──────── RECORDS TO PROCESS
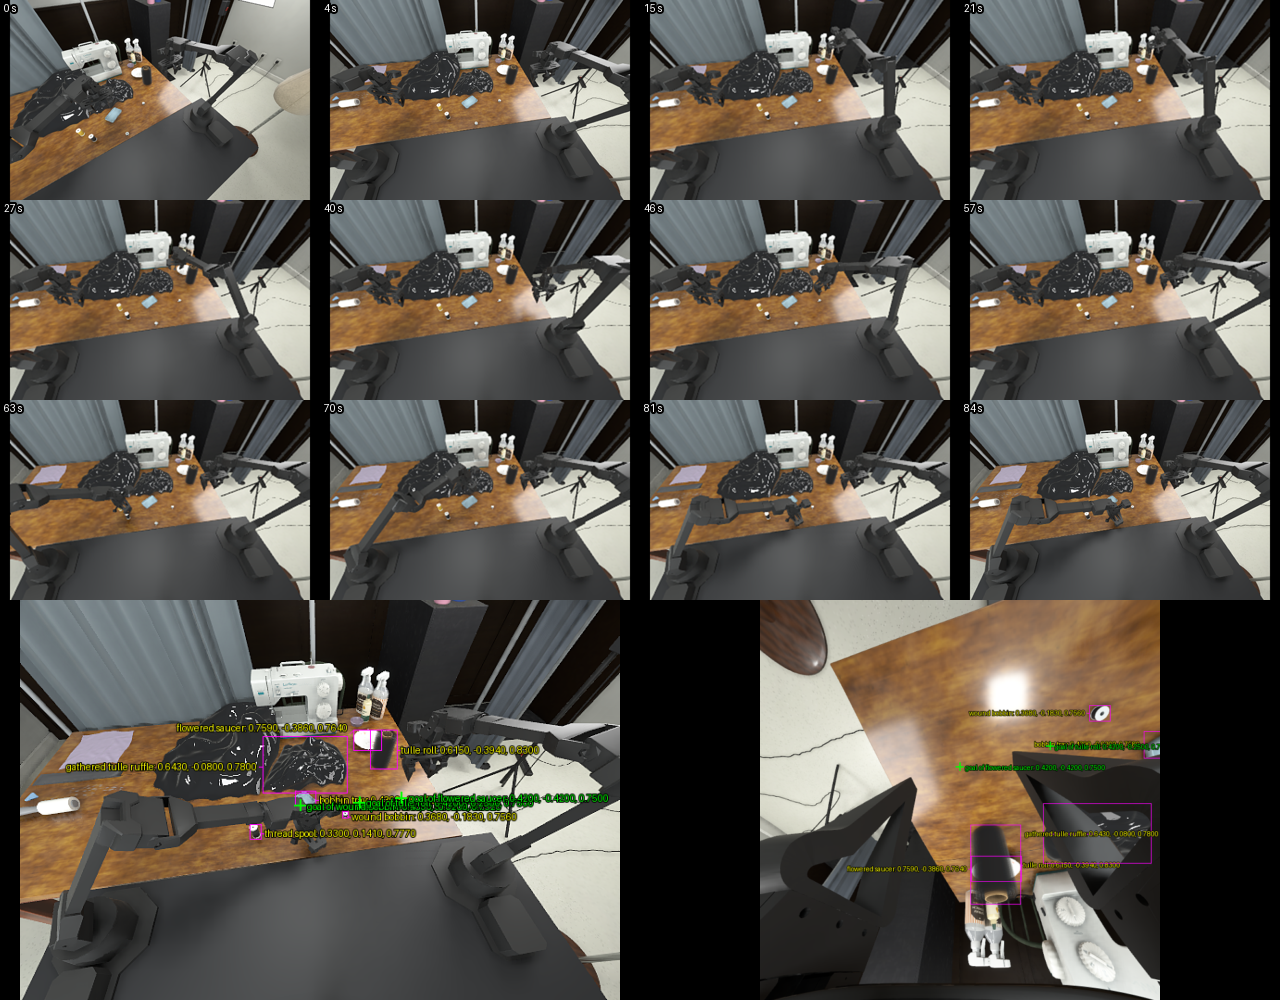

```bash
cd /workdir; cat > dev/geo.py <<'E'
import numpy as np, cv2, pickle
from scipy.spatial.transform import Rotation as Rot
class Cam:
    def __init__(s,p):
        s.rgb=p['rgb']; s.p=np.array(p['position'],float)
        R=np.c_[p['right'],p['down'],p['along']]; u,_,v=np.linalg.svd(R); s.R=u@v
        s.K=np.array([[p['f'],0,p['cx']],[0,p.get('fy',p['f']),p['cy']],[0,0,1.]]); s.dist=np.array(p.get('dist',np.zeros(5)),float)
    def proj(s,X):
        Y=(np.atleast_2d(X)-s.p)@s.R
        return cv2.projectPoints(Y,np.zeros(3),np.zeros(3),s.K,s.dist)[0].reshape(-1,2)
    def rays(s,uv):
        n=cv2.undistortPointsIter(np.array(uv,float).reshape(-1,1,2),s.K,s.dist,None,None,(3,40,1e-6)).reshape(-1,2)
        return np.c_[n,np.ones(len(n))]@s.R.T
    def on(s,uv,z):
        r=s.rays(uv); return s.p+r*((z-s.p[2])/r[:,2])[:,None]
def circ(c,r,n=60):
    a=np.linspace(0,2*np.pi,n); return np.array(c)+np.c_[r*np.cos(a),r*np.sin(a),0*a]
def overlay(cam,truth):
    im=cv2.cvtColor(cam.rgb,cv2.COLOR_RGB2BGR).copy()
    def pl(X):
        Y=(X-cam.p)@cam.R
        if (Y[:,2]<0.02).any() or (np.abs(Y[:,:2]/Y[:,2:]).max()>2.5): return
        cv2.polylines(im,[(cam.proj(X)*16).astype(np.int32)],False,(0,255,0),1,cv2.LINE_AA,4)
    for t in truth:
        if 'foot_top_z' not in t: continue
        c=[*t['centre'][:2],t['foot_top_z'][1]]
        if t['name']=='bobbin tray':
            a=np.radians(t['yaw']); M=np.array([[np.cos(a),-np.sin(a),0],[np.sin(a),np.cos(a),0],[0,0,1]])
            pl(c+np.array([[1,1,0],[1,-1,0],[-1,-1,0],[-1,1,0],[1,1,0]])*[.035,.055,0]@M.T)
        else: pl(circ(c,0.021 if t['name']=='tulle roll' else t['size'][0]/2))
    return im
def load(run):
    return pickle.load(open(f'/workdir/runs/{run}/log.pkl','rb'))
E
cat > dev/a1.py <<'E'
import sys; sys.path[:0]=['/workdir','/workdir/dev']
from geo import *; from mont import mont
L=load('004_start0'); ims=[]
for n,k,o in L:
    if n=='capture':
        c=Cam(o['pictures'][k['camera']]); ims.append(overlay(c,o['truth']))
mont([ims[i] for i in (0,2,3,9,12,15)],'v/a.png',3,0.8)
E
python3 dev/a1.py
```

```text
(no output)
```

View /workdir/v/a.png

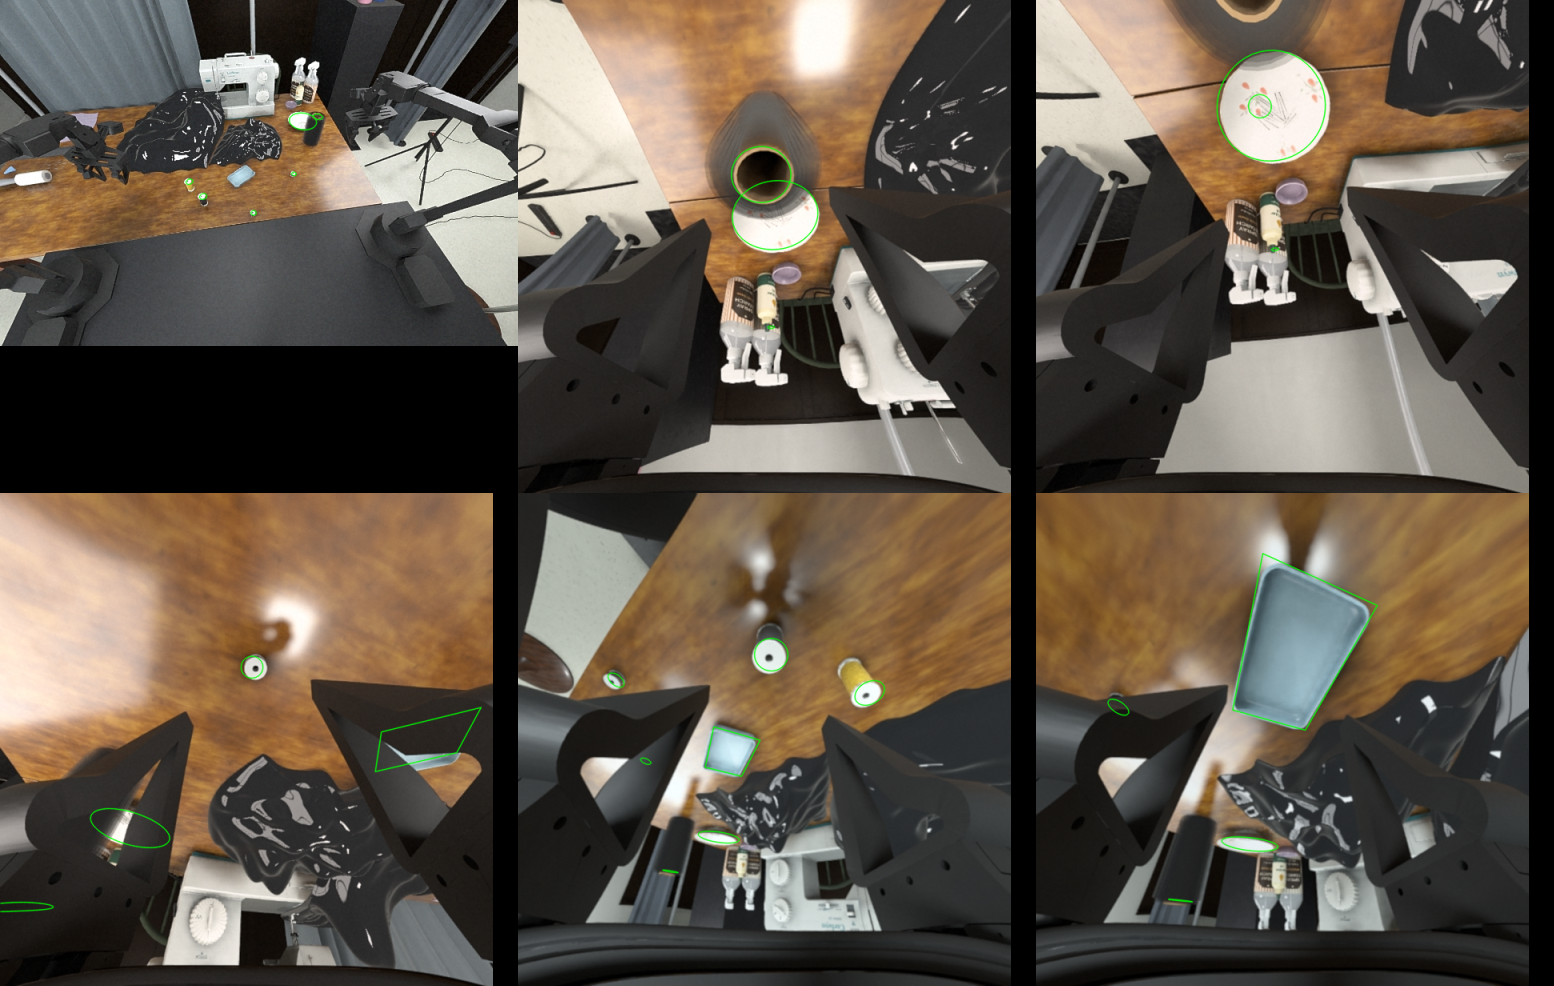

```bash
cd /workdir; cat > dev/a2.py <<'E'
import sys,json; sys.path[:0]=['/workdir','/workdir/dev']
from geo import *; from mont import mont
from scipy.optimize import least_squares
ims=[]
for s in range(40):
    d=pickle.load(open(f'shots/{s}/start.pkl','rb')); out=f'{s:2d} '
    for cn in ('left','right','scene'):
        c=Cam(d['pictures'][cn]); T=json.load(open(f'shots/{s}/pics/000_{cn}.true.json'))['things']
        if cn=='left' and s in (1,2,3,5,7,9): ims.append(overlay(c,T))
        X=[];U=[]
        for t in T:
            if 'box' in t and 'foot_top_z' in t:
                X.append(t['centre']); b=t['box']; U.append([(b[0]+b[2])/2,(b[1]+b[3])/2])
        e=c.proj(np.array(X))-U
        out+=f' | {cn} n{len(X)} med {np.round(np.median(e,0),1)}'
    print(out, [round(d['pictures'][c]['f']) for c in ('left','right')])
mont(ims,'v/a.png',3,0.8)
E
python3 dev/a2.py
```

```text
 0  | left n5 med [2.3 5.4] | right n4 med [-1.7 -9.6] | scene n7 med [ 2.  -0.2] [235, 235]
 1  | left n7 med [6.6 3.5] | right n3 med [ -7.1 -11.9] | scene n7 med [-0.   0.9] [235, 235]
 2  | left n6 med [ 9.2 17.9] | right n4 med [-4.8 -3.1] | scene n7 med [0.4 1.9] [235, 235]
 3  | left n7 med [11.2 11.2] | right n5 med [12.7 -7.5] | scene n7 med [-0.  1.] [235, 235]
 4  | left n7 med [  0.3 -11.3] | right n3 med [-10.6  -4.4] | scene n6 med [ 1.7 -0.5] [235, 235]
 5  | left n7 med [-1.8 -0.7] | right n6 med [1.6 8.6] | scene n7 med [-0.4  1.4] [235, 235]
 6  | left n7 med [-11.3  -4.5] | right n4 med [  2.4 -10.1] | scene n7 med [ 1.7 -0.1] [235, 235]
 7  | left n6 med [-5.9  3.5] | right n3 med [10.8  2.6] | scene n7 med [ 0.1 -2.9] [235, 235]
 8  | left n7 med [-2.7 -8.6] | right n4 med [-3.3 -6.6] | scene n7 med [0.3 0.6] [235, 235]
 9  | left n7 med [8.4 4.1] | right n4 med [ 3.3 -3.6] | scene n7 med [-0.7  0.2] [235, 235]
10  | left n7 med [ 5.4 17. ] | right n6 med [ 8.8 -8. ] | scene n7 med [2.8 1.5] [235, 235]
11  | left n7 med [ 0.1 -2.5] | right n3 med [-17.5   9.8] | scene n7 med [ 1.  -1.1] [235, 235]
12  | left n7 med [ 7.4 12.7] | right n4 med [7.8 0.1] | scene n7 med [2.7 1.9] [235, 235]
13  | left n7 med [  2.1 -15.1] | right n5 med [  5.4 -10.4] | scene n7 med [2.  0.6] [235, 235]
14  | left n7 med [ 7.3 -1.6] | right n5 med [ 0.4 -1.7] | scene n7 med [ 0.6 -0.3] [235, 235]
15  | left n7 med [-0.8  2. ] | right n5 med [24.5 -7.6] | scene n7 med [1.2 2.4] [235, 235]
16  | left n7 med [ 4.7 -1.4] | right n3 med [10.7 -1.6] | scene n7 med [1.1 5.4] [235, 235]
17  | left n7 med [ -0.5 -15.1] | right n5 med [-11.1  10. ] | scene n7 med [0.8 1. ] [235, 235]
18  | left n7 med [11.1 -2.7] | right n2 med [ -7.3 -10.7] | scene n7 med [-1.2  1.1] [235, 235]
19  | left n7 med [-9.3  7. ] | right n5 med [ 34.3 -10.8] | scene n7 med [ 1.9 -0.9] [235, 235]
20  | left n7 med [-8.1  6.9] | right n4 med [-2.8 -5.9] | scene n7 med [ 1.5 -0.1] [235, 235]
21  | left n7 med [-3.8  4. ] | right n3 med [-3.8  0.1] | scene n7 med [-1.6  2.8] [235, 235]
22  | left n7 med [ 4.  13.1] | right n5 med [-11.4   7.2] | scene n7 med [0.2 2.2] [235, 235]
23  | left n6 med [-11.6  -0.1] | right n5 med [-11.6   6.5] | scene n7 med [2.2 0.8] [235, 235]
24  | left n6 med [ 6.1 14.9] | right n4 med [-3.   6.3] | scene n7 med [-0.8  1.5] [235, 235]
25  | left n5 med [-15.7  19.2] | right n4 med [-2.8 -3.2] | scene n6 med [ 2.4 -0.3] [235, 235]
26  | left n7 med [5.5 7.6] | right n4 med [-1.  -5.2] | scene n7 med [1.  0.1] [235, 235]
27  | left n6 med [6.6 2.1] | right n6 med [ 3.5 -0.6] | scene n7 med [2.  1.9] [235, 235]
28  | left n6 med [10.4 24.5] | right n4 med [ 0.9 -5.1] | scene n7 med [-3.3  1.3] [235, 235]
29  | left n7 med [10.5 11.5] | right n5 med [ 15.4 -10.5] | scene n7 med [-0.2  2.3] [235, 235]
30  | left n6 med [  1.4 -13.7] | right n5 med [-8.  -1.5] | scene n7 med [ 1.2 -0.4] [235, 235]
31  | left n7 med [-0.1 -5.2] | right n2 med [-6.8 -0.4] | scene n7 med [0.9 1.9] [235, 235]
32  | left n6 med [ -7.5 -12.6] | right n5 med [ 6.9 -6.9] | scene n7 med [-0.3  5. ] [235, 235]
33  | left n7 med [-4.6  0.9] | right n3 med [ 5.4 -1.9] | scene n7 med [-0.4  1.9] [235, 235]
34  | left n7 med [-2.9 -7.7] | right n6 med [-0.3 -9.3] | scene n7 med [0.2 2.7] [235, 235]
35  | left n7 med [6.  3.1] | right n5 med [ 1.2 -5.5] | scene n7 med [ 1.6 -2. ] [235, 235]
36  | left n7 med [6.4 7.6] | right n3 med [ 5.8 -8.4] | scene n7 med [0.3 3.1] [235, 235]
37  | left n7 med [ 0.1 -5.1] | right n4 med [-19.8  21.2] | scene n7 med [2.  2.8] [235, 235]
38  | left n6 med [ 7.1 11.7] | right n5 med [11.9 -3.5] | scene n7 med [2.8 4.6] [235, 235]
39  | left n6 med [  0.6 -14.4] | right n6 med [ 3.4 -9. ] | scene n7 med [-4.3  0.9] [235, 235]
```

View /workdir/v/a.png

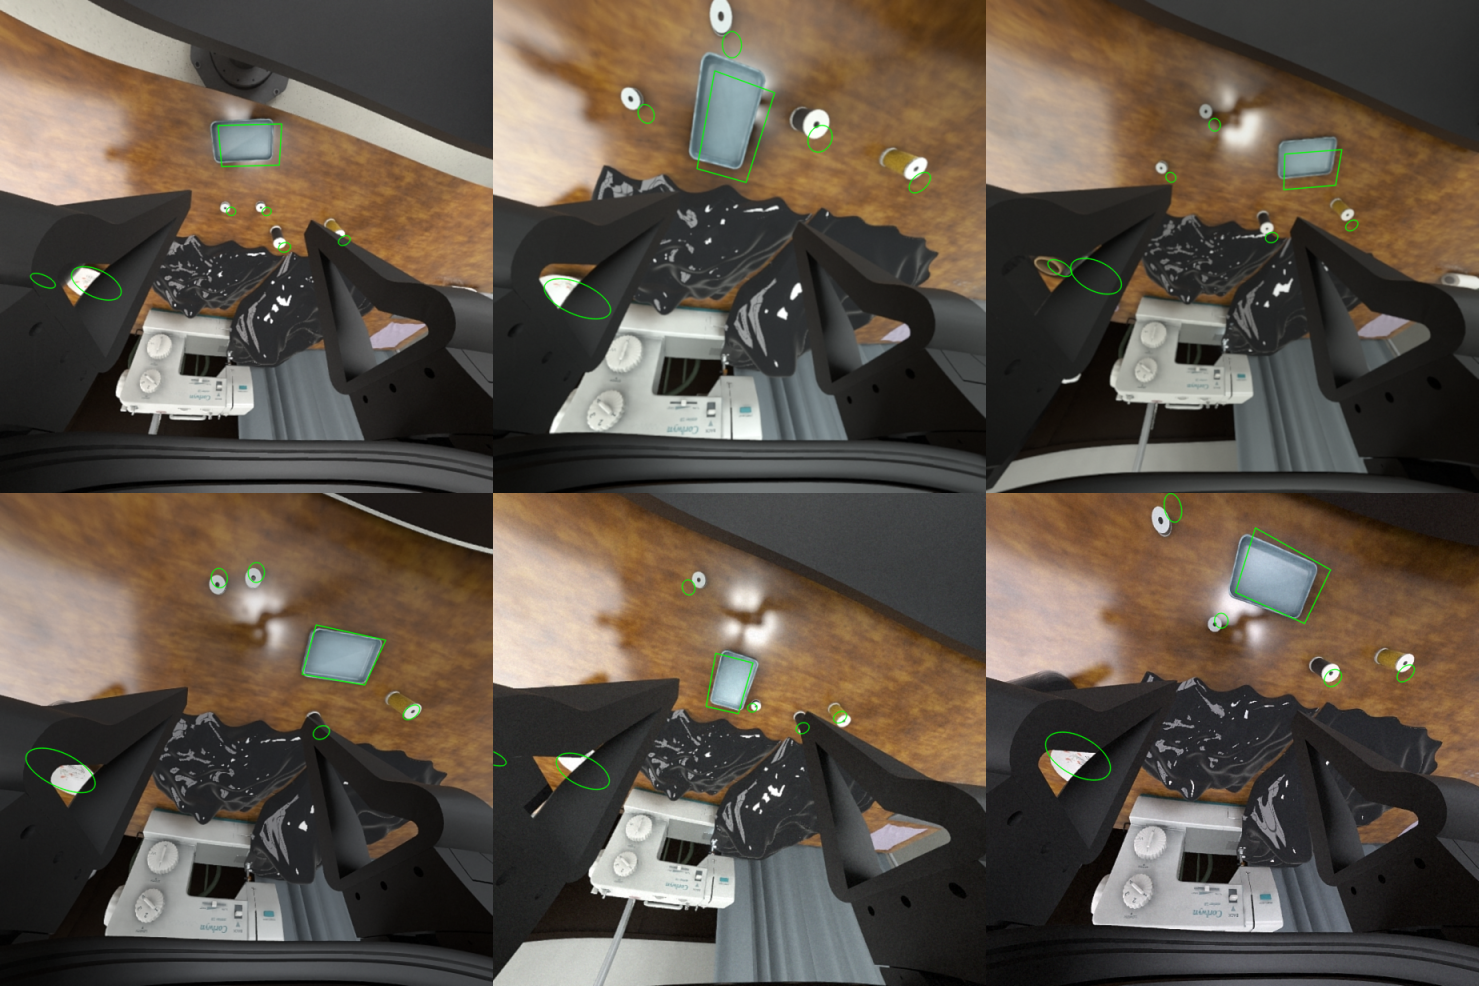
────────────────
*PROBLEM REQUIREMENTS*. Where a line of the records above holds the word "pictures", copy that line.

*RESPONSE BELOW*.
        c=Cam(o['pictures'][k['camera']]); ims.append(overlay(c,o['truth']))
        c=Cam(d['pictures'][cn]); T=json.load(open(f'shots/{s}/pics/000_{cn}.true.json'))['things']
    print(out, [round(d['pictures'][c]['f']) for c in ('left','right')])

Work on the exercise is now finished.